Saludos y arriba ese ánimo, imagínate cómo se sienten esas pequeñas aves que tenemos. Están lejos de su hábitat y de su familia. El destino a veces nos juega con trampas.

valentin dijo...

Hola! soy hondureño....y me encontre 4 polluelos de mochuelo centro americano. estaban en un coco muerto y hueco que fue derribado sin el conocimiento que era el hogar de una familia de mochuelos.. Perdieron su hogar.su mama, estaba cerca y emitia unos sonidos. Les di agua y carne molida y luego los puse en una casita (con paste de pino) que mi mama tenía para los nacimientos navideños. Y coloqué la casita en lo alto en la azotea,donde un gato no puede llegar. Su nuevo hogar. La mama ha estado rondando la casita. y en la madrugada ingreso en la casita, y os polluelos cantaban con emoción.
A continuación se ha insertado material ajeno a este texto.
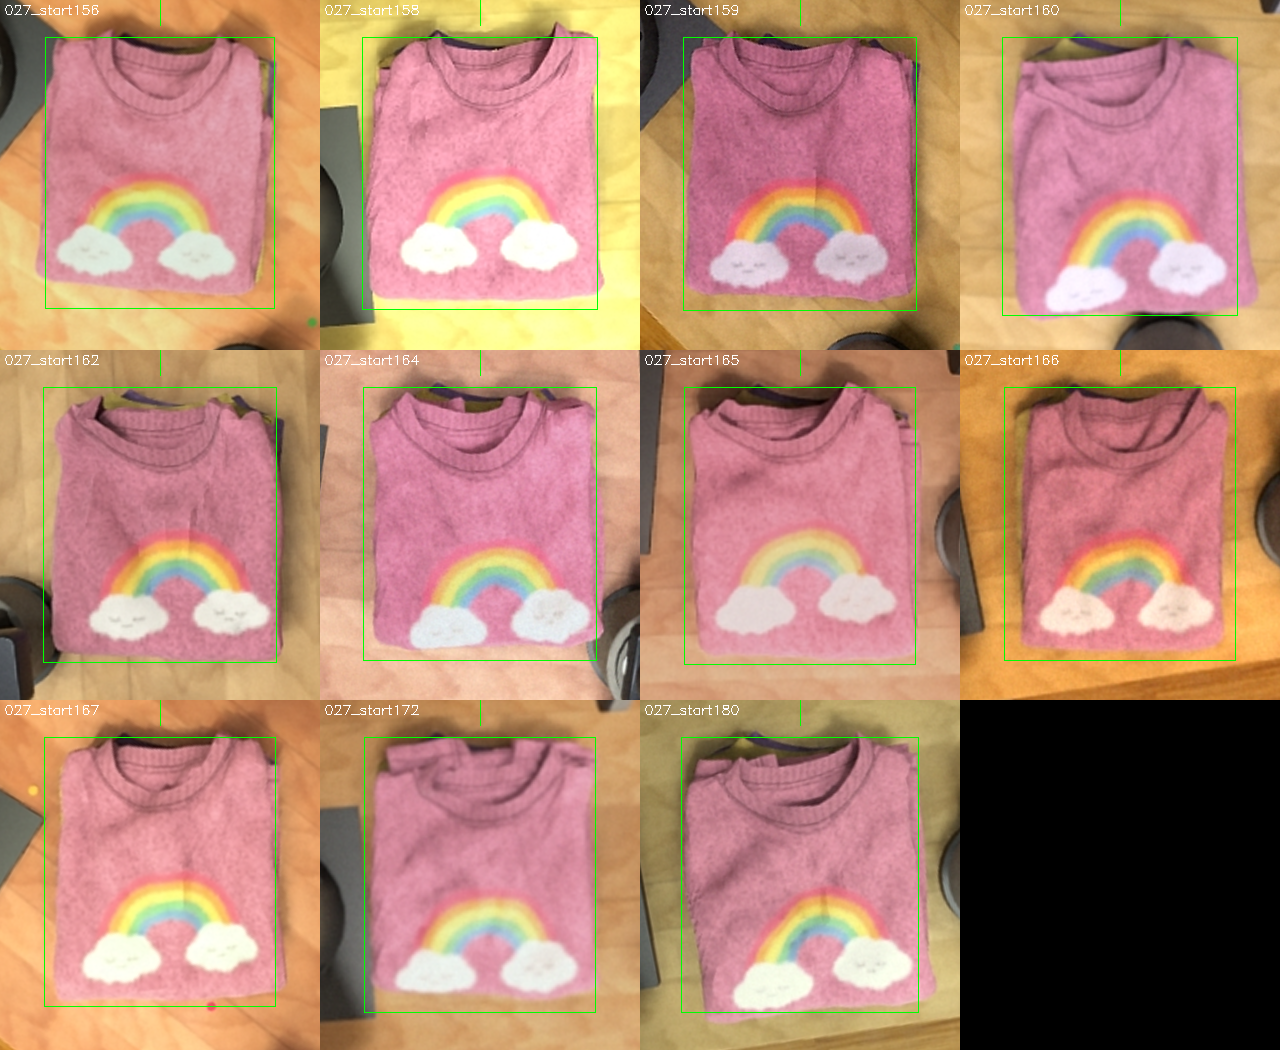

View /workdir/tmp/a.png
Yo pense que la mama se los llevaría a otro nido. pero parece ser que decidio dejarlos donde estan. ya tienen plumas. Creo que tienen de 10 a 15 dias de nacidos. Los vigilo constantemente, y siempre su mama esta a unos 10 o 15 metros del nido sobre el alumbrado publico, inmovil y alerta. Espero que su mama no los abandonde. Pues creo que tenerlos en cautiverio y despues soltarlos no es buena idea.Pues su madre les enseña a cazar y a volar, supongo!!!. Estoy investigando aunque no hay mucha información sobre los mochuelos. tengo Fotos de ellos. Si quieren verlas mi correo es valentinmauri@hotmail.com.
y con gusto les enviare un par de fotografias con esas cositas hermosas. A la madre la llamo Atenea. A los polluelos: vivaz,morfeo,sagaz y fenix.(tiene un golpe en el parpado y parece un poco enfermito).